Wer glaubt, die Debatte um das Urheberrecht sei eine neue, liegt völlig falsch. In Europa wird über einen konkreten Entwurf bereits seit 2010 debattiert, sowohl öffentlich als auch hinter verschlossenen Türen.
Viele Mechanismen, die besonders rund um Artikel 13 hohe Beachtung finden, sind jedoch bereits seit längerer Zeit in Kraft. Schon vor Jahren haben die Internetdienste auf Drängen der Europäischen Union einen Upload-Filter installiert, um terroristische Inhalte zu erkennen und umgehend zu entfernen.
Wie kam es also dazu? Hier ist eine Chronologie.
Das währende Urheberrecht
Die EU-Urheberrechtsrichtlinie wird verabschiedet. 2003 setzt sie Deutschland um und tritt in Kraft.
Ein neues Urheberrecht muss kommen
Die EU-Kommission kündigt an, das seit 2001 bestehende Urheberrecht länderübergreifend zu vereinfachen. Allerdings kommt es erst 2013 zu konkreten Gespräche über die Reform.
Sabam, das belgische Gegenstück zur GEMA, fordert einen Upload-Filter von Internet-Providern. Der EuGH erklärt den Entwurf genauso wie Internet-Sperren für rechtswidrig.
16. Februar: Sabam fordert einen Upload-Filter für soziale Netzwerke und scheitert wieder. Der EuGH fällt ein Grundsatzurteil: Ein solcher Filter verstoße gegen das „Verbot einer allgemeinen Überwachungspflicht“.
22. März: Musiker und Autor Sven Regener tritt mit einer Wutrede eine Debatte um das Urheberrecht los. Demnach habe YouTube „ein Geschäftsmodell, das darauf beruht, dass diejenigen, die den Inhalt liefern, nichts bekommen“.
13. Mai: Oppositionsführer SPD fordert von der schwarzgelben Bundesregierung, das Urheberrecht zu modernisieren. Internet-Uploads würden dazu führen, dass Kreative um ihren Lohn gebracht würden.

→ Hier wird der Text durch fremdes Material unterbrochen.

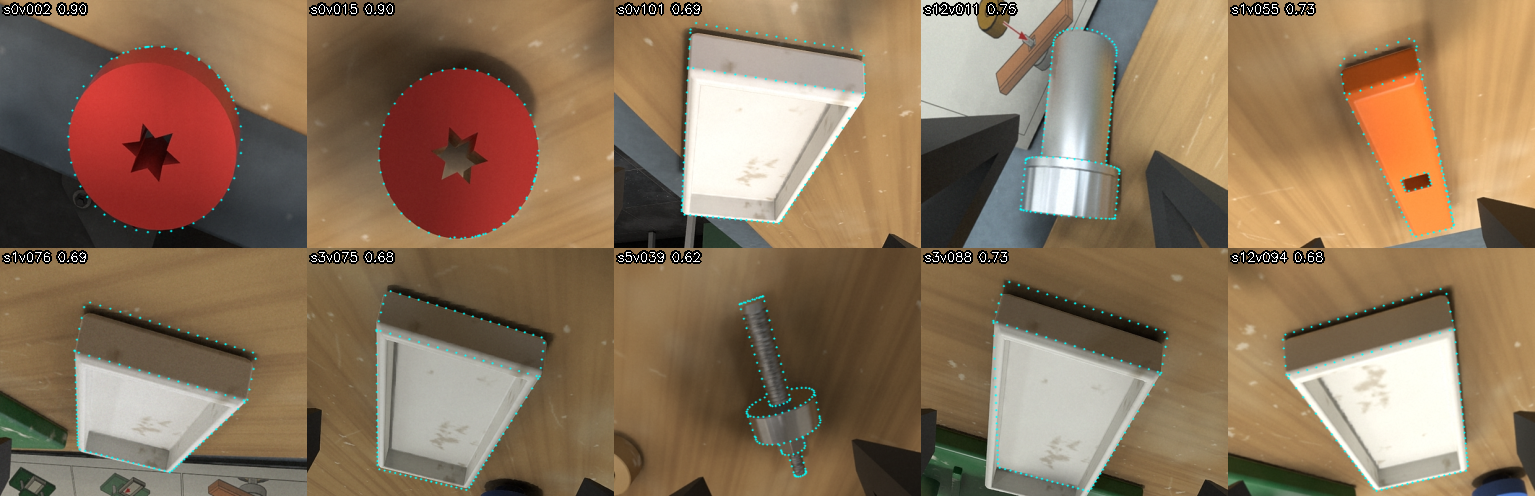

28. März: Eine Studie der EU-Kommission zeigt, dass (auch illegale) Internet-Uploads einen positiven Effekt auf das Kaufverhalten der Nutzer hat. Wer die Inhalte sieht, bezahlt eher dafür, als wenn er gar nichts von ihnen weiß.
30. Mai: Das Urteil des Berliner Landgerichts im Techno-Viking-Prozess zeigt, dass weder Memes noch virale Videos vom Urheberrecht ausgeschlossen sind.
Zwischen 2013 und 2016: Die EU-Kommission überprüft das geltende Urheberrecht. Zunächst geht es um das allgemeine Urheberrecht, später werden Plattformen, Verleger und Nutzer zu Rate gezogen.
05. Juni: Der EuGH entscheidet, dass Streaming nicht der EU-Urheberrechtsrichtlinie unterliegt, da die Inhalte nur „vorübergehend“ zu sehen sind.
Die europäische Digital-Reform beginnt
10. September: Der neue Kommissionspräsident Jean-Claude Juncker beauftragt Günther Öttinger und Andrus Ansip mit der Konzeption eines digitalen europäischen Binnenmarktes.
19. Januar: Im ersten Entwurf der EU-Urheberrechtsreform fordert Julia Reda eine „Fair Use“-Regelung wie in den USA. Lobbyverbände laden sie zu Gesprächen ein.
06. Mai: Die Europäische Kommission gibt erste Pläne für einen digitalen europäischen Binnenmarkt bekannt.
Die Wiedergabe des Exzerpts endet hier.